309:30 — A multi – commodity location – network design problem with vehicle selection in City Logistics

This work aims to study and develop a decision-support system for planning the distribution of freight packed in containers arriving from the sea to cities built around a port. The problem is approached from the perspective of an urban mobility manager who aims to create a strategic plan for delivering freight from the port to customers located within the city, while managing existing transportation resources represented by firms located on the outskirts of the city. Containers cannot be opened at the port and cannot reach destinations within the city due to local regulations; they must be unpacked at intermodal facilities, and the freight must be delivered to customers by a set of city-freighters. A location-network design problem is examined to achieve this goal: a set of containers carrying pallets needs transportation from the port to facility locations, where pallets are unpacked from the containers, loaded onto vehicles allowed to transit on city streets, and dispatched to their final destinations. This problem involves selecting facilities and vehicles, assigning containers to facilities, determining paths for chosen vehicles, and managing pallet flows. An ALNS-based metaheuristic has been proposed; an initial solution is built and modified at each iteration of the algorithm: a destroy operator is selected to de-assign a certain number of containers from their corresponding satellites. These containers are then reassigned to any open satellite by a repair operator. Some proposed destroy operators remove containers after an explicit opening or closing of a satellite. At each iteration of the algorithm, after the container assignments to satellites have been changed, a multi-depot vehicle routing problem is solved to determine the routes of the city-freighters that will deliver the pallets to customers. The proposed ALNS meta-heuristic algorithm is compared to a heuristic algorithm which is based on decomposition by satellite.

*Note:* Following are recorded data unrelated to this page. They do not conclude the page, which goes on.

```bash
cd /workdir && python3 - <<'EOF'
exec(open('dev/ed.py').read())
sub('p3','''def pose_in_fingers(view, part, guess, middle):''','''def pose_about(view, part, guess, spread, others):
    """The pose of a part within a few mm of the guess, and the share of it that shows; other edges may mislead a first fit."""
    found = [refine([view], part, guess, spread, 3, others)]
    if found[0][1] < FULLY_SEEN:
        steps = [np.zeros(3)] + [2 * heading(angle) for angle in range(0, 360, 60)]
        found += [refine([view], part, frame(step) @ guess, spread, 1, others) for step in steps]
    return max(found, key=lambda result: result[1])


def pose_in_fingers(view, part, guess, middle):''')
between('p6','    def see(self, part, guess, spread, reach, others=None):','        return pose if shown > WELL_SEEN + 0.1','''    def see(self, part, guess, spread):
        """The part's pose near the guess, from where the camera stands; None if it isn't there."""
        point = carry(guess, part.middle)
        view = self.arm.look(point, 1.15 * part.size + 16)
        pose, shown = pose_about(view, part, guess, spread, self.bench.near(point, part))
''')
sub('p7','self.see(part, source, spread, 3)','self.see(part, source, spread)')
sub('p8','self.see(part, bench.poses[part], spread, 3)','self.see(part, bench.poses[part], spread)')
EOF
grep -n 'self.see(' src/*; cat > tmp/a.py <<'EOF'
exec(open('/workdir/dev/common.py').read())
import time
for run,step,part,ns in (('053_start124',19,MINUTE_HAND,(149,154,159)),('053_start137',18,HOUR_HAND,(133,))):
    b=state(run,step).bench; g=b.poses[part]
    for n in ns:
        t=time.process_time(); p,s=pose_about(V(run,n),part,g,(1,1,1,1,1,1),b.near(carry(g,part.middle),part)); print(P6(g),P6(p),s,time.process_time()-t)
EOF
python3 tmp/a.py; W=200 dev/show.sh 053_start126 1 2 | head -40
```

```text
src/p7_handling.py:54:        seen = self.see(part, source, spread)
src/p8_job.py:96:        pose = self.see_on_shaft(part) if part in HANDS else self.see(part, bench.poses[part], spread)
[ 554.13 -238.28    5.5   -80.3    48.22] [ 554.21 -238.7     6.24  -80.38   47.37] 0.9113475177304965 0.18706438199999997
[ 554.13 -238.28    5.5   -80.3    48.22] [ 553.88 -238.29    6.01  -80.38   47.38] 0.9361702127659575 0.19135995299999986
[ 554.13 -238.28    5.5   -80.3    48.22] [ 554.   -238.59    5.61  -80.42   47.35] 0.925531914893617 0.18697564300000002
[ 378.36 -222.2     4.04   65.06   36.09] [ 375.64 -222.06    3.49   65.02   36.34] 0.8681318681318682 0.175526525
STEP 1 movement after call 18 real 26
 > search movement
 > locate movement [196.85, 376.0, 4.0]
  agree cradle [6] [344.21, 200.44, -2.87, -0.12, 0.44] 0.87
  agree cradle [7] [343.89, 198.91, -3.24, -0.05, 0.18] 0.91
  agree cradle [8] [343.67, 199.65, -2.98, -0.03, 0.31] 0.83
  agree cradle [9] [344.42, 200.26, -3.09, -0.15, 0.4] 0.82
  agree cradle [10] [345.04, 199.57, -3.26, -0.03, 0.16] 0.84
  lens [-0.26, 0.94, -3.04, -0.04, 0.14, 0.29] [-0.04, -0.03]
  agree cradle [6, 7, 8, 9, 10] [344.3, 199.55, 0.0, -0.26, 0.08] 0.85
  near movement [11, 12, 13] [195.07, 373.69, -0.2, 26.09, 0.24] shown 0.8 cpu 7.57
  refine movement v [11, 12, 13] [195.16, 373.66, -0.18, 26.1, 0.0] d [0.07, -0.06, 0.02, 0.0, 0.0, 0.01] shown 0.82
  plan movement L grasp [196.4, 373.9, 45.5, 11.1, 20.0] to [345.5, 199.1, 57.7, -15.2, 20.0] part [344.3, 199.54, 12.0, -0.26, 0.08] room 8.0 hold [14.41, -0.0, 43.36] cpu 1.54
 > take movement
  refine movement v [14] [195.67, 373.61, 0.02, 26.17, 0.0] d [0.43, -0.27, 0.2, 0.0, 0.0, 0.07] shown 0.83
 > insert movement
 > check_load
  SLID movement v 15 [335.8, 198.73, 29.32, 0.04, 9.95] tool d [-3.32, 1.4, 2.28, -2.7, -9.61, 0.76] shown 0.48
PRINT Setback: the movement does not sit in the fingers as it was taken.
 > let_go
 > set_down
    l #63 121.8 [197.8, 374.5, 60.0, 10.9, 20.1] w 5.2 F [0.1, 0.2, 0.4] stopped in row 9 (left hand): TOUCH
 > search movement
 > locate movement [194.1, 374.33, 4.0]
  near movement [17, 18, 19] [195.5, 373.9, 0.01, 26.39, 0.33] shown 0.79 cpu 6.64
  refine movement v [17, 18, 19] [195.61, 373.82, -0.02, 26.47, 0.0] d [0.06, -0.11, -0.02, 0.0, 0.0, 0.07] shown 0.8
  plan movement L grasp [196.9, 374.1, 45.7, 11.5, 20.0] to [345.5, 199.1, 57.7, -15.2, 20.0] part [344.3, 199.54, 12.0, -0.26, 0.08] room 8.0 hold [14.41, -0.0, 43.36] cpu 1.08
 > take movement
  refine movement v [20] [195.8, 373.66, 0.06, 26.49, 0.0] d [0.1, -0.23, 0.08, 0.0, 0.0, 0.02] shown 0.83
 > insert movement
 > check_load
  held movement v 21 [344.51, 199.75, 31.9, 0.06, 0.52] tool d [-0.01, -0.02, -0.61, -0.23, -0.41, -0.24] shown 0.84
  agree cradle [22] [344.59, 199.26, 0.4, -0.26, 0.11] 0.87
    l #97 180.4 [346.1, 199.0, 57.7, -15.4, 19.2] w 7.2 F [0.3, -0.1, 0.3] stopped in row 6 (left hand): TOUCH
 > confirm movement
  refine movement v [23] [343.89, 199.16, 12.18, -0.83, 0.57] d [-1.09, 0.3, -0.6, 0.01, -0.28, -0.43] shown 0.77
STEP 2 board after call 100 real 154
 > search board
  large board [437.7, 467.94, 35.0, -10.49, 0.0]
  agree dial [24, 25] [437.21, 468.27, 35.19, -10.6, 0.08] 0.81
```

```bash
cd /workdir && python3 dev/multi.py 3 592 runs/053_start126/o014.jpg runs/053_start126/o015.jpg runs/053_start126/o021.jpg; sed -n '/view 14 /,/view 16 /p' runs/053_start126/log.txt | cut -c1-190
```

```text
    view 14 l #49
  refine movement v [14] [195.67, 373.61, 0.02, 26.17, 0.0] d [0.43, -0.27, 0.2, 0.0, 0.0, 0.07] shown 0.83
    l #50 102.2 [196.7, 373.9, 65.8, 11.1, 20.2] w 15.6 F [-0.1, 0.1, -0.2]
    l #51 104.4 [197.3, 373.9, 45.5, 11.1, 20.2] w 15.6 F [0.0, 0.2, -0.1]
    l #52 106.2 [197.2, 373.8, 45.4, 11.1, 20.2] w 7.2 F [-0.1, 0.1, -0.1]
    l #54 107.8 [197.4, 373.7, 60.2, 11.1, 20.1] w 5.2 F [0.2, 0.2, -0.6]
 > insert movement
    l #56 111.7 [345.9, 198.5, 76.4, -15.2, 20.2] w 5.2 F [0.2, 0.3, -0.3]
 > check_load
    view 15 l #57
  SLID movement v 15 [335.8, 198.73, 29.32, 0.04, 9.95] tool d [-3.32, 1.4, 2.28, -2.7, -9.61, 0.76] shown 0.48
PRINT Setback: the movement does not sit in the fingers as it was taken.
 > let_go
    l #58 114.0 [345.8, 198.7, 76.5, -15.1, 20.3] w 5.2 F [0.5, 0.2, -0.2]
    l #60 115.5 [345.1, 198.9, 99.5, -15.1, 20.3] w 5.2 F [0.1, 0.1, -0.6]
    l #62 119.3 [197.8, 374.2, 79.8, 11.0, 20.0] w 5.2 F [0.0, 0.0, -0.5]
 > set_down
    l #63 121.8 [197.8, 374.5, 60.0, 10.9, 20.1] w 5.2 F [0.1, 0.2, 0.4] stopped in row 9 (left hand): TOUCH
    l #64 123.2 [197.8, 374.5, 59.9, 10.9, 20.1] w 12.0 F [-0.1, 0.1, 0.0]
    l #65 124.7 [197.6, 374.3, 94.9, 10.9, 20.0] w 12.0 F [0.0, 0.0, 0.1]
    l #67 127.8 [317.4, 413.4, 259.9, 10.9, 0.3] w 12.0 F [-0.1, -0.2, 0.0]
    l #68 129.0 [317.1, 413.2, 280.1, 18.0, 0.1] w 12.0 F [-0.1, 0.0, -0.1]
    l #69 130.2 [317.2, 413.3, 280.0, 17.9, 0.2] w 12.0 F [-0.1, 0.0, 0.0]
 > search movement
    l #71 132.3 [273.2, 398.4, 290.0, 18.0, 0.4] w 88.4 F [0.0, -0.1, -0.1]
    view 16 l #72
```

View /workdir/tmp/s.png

410:00 — The Two-Echelon Multicommodity Location-Routing Problem with Stochastic and Correlated Demands

In this presentation, we introduce the stochastic two-echelon multicommodity location routing problem with stochastic and correlated demands. We propose a two-stage stochastic programming formulation where the first stage involves decisions on the design of second-echelon facilities, and the second stage consists of recourse decisions addressing the distribution of observed demands. The objective is to minimize the combined costs of first-stage design decisions and the expected total routing costs incurred in the second stage. To solve the resulting stochastic optimization model, we develop a progressive hedging metaheuristic enhanced with algorithmic improvements to accelerate the solution space exploration. These enhancements include: 1) the use of population structures to derive diverse solutions for the scenario subproblems solved during the search process; 2) alternative strategies for defining reference solutions that efficiently guide the solution-consensus search; and 3) a reset procedure to mitigate the risk of the method becoming trapped in local optima. We validate the efficiency and effectiveness of our strategies through extensive computational experiments, assessing their ability to generate high-quality solutions under various problem settings and demand correlation settings.